C’è chi si è dato alla cucina, c’è chi ha ripreso un hobby abbandonato da tempo, c’è chi si è gettato su challenge mensili sul mantenimento della forma fisica, c’è chi ha scoperto una nuova passione.

Tutte queste persone hanno una cosa in comune: nessuna di loro è ferma.

L’immobilità del tempo presente in qualche modo ci costringe a rimanere in movimento, a spingere e spingere gli ingranaggi dell’enorme meccanismo sociale a cui siamo tanto assuefatti.

Siamo cresciuti con l’idea che non fare niente, non essere produttivi, ci rende meno di insetti, avvolti in ragnatele di pensiero da cui non possiamo liberarci.
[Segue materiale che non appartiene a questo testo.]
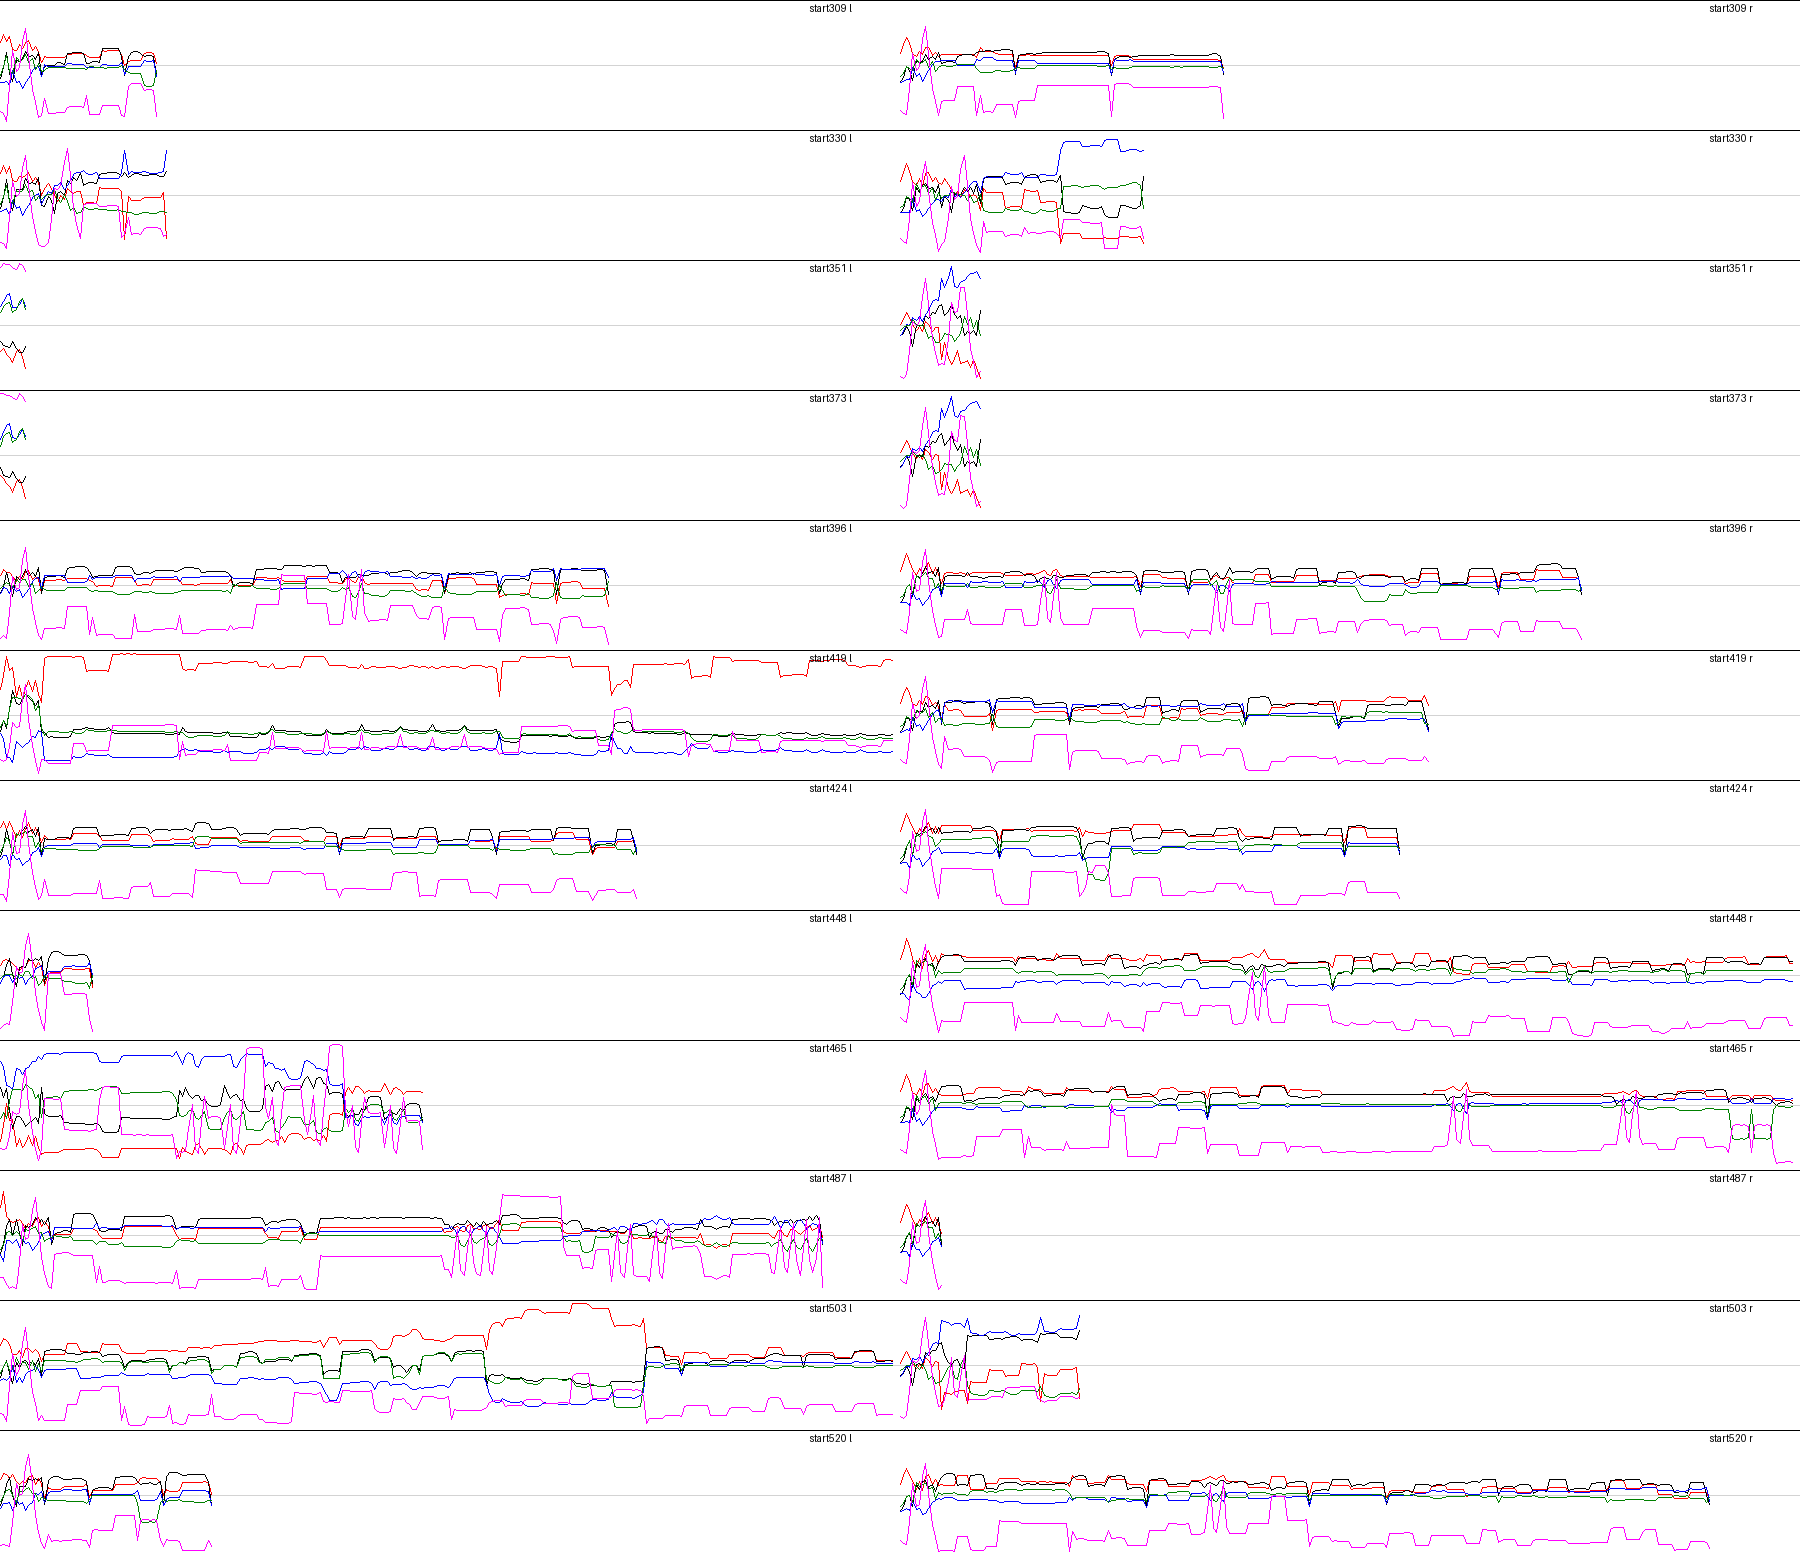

Così nascono nuovi chef, così si ritrovano vecchi libri, si ordinano le soffitte, si puliscono a fondo stanze tenute chiuse per troppo tempo.

Perché?

Perché questo bisogno di produttività necessaria?

Io in questi giorni non sono riuscita a fare niente. Niente di produttivo, niente dolci, nessun dipinto, nessun oggetto di decoupage con materiali di recupero: niente.

E se da una parte la necessità di fare qualcosa, dall’altra la sensazione del tempo che passa inesorabile, lento e veloce allo stesso tempo, preme sui nervi lasciati scoperti da quello stesso far niente di cui prima, assordata dal via vai giornaliero di impegni e scadenze, a malapena mi rendevo conto.

Sola, con i miei pensieri, perseguitata da fantasmi scacciati come mosche. Riuscirò a laurearmi?

Avrò mai un lavoro con uno stipendio stabile? Avrò mai una casa mia?

Comprerò mai una macchina? Mi sposerò?

Avrò il tempo di avere figli? Come sarà il mio futuro?

Pensieri, pensieri, pensieri, sempre più invadenti, sempre più stretti intorno al petto fino a impedire il respiro.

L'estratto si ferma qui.